Category Archives: News

Why Tunis, Why Cairo?

‘Egypt is not Tunisia,’ the pundits repeatedly said on television after Zine Abedine Ben-Ali fled Tunis for Saudi Arabia. They pointed to the differences between the two countries: one small, well-educated, largely middle-class; the other the largest in terms of population in the Arab world, with a high rate of illiteracy and ever widening inequality. Tunisia was a repressive police state in which information was tightly controlled and most people never dared to criticise the leadership out loud. Egypt was a military dictatorship that allowed a fair amount of freedom of expression, as long as it had no political consequences: you could criticise the president, but not launch a campaign to unseat him. In Tunisia, a rapacious first family indulged in widespread racketeering, alienating every social class.
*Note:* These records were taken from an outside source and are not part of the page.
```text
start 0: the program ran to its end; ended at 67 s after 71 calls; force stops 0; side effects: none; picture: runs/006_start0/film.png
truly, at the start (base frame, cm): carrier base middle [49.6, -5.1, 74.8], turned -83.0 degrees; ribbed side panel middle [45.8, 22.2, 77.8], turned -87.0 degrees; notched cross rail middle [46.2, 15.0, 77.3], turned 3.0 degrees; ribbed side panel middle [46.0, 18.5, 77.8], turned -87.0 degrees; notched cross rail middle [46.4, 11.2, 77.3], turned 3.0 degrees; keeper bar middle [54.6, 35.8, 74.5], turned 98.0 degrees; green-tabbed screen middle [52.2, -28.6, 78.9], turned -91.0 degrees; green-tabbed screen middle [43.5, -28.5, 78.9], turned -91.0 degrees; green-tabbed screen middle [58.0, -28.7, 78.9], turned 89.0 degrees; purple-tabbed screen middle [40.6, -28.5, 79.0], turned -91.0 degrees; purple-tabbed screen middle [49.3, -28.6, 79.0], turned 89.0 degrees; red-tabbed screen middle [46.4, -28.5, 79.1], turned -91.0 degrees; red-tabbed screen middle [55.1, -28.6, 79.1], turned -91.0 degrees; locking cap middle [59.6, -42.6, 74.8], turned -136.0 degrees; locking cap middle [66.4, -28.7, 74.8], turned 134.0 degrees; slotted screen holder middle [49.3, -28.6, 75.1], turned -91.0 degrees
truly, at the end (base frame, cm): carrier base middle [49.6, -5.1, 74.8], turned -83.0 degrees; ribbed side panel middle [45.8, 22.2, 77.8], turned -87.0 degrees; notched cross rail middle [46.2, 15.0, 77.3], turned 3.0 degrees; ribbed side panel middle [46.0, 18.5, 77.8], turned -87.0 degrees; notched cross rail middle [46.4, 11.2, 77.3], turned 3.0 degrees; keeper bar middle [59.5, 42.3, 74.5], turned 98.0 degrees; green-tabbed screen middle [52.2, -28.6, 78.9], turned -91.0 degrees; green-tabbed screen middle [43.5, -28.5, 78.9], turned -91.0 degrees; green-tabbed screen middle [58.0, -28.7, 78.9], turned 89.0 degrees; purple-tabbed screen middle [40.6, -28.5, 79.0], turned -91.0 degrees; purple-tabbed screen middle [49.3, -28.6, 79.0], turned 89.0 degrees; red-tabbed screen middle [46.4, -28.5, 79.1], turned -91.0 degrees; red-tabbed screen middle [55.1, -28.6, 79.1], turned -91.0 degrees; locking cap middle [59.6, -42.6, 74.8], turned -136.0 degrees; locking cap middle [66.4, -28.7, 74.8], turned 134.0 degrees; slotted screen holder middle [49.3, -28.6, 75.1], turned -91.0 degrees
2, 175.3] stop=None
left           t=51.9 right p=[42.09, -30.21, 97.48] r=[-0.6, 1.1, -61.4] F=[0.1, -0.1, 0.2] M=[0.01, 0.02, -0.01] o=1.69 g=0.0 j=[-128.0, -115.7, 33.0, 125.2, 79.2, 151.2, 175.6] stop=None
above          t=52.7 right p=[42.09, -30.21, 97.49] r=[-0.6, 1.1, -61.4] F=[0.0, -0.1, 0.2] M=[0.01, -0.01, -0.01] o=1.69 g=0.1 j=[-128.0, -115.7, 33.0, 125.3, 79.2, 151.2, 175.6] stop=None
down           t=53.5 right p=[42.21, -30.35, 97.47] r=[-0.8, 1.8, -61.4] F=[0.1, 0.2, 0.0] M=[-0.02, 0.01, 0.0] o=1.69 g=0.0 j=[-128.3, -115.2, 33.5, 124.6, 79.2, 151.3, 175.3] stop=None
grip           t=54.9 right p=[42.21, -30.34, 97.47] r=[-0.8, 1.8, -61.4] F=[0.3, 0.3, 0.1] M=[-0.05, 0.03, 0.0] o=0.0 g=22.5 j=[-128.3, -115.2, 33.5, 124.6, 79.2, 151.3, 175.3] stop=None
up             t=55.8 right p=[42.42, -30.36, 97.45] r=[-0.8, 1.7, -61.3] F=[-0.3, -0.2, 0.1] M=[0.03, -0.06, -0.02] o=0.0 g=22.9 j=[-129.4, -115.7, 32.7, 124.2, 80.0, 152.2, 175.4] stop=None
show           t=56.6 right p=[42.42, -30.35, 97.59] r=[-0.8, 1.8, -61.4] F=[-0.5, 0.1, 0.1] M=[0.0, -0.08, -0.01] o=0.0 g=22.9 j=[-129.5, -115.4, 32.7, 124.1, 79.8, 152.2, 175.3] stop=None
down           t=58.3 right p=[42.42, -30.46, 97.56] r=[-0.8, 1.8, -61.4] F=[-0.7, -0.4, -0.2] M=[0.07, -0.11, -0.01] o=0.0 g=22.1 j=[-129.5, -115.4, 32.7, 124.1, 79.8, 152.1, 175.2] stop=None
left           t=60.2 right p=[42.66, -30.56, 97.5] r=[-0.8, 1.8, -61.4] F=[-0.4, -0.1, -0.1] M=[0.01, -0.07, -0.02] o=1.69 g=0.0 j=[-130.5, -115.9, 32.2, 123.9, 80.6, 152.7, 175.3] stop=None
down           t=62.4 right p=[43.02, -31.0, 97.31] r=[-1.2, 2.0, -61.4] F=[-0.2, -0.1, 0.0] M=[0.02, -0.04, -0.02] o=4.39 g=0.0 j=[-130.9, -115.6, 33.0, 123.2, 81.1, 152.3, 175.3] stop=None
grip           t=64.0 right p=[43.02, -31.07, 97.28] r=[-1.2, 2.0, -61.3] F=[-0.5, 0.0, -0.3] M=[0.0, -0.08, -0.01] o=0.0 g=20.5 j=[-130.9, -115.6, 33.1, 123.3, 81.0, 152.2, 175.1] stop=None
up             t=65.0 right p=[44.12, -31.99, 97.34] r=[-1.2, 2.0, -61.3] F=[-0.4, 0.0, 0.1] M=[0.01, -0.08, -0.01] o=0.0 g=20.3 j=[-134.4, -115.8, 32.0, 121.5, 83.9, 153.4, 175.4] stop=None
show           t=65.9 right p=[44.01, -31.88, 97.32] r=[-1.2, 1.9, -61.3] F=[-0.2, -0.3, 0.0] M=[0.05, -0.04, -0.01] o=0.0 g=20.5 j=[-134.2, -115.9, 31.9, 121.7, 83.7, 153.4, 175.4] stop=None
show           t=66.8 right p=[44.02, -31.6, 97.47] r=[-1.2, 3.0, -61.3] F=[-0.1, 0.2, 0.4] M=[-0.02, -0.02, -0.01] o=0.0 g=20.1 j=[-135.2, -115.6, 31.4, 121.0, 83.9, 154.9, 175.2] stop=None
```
In Egypt, most of the elite benefited from the stability the regime maintained, and while corruption was endemic, it was not generally identified with a single clan.

But there were also important similarities. In recent years, the legitimacy of both regimes had begun to wane; in each case the ruler had been in place so long that half the population had no memory of his predecessor – more than 23 years in the case of Ben-Ali, nearly 30 in the case of Hosni Mubarak. People were uncertain about the future. Both regimes had effectively emptied formal politics of meaning by banning any party that had real popular appeal and restricting others to the status of a loyal opposition, thus depriving itself of intermediaries between the state and its citizens who could have negotiated an end to the crisis. Both countries’ supposed stability was dependent on a strategic relationship with the West. Tunisia enjoyed a warm and privileged relationship with Paris: it was reassuring for the French, angst-ridden about the growing visibility of their Muslim minority, to be able to look approvingly on a Muslim country that peddled its own commitment to laïcité as a signal that although it might be a dictatorship, it was an enlightened and progressive one. As for Egypt, Anthony Eden may have described Nasser as ‘that Hitler on the Nile’, but after the 1978 Camp David Accords the country became a pillar of American interests in the Middle East and – by its withdrawal from the Arab-Israeli conflict – an unwitting enabler of the expansionism of the Zionist state.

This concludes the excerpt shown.